1. Les causes RR.2020.60, RR.2020.61, RR.2020.62, RR.2020.63, RR.2020.64 et RR.2020.65 sont jointes.

2. Les causes RR.2020.60, RR.2020.61, RR.2020.62, RR.2020.63, RR.2020.64 et RR.2020.65 sont rayées du rôle par suite de retrait des recours.

3. Un émolument de CHF 1’000.-- est mis à la charge solidaire des parties recourantes.

Bellinzone, le 19 mai 2020

Au nom de la Cour des plaintes du Tribunal pénal fédéral

Le président: La greffière:

Distribution

- Me Garen Ucari, avocat - Ministère public du canton de Genève - Office fédéral de la justice, Unité Entraide judiciaire

Indication des voies de recours Le recours contre une décision en matière d’entraide pénale internationale doit être déposé devant le Tribunal fédéral dans les 10 jours qui suivent la notification de l’expédition complète (art. 100 al. 1 et 2 let. b LTF).

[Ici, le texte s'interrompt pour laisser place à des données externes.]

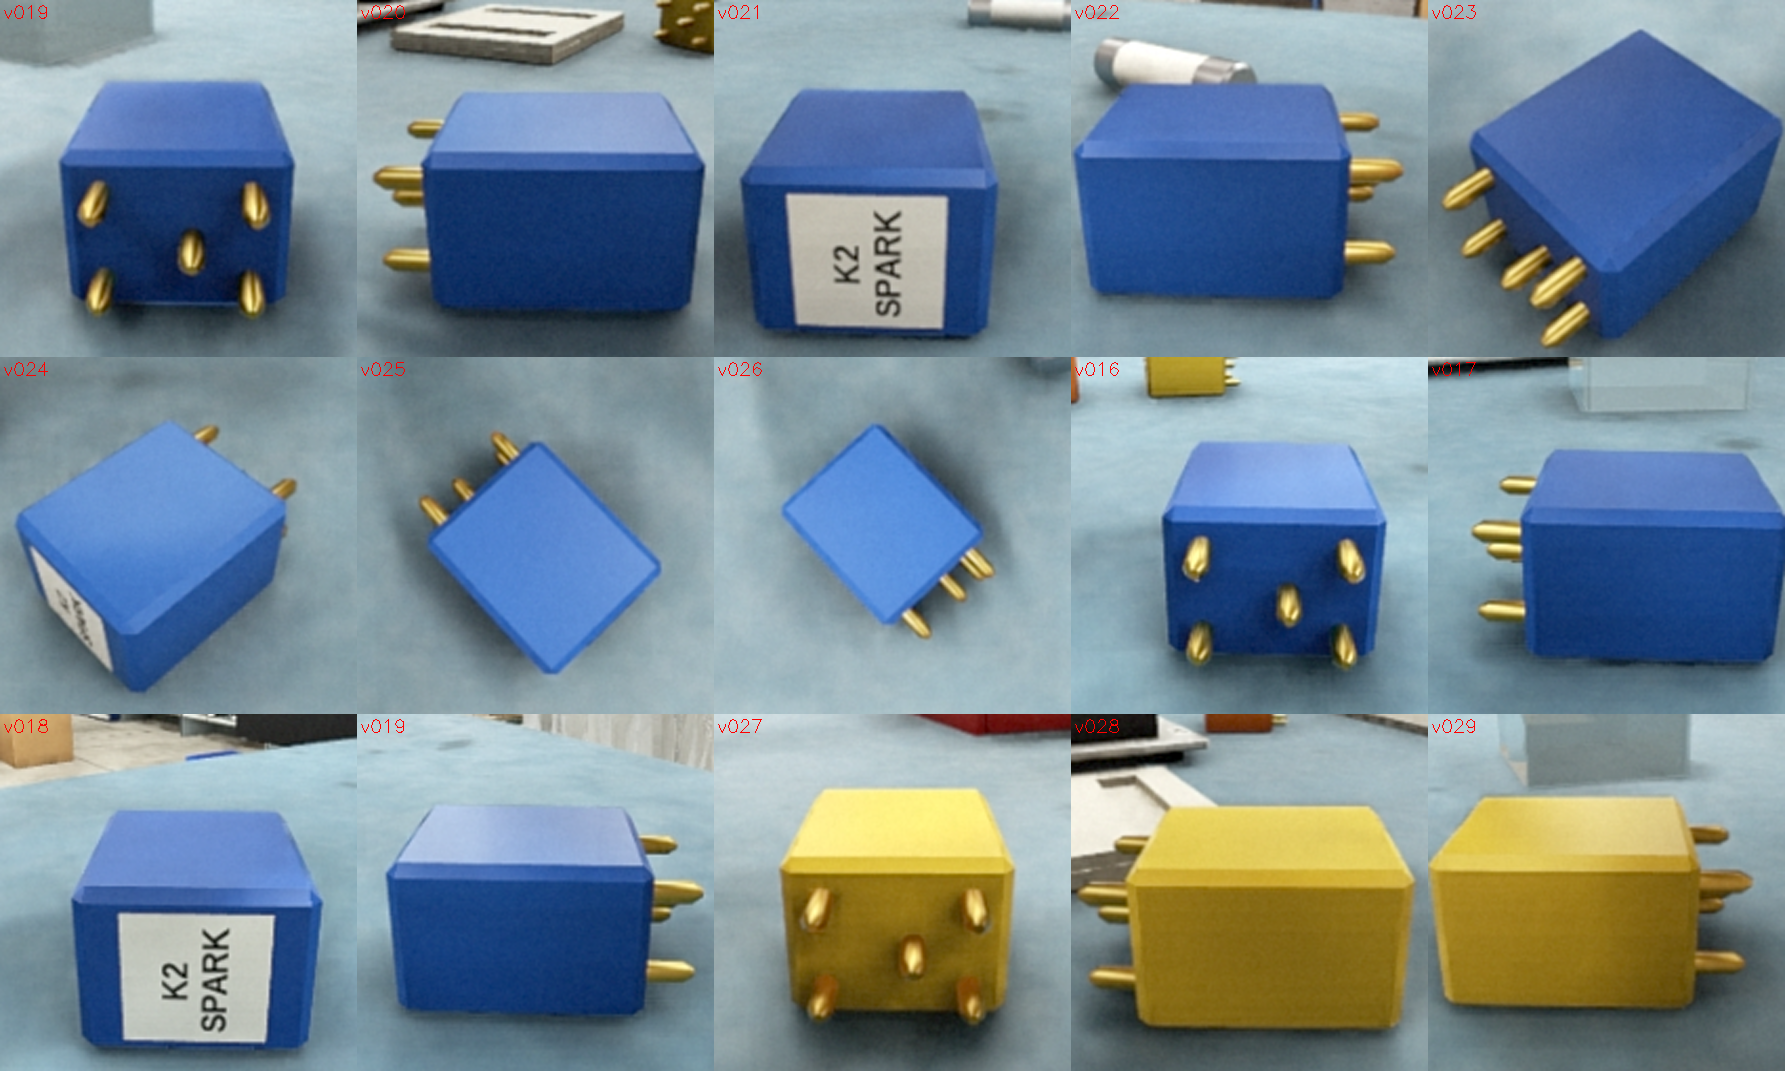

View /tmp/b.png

Le recours n’est recevable contre une décision rendue en matière d’entraide pénale internationale que s’il a pour objet une extradition, une saisie, le transfert d’objets ou de valeurs ou la transmission de renseignements concernant le domaine secret et s’il concerne un cas particulièrement important (art. 84 al. 1 LTF). Un cas est particulièrement important notamment lorsqu’il y a des raisons de supposer que la procédure à l’étranger viole des principes fondamentaux ou comporte d’autres vices graves (art. 84 al. 2 LTF).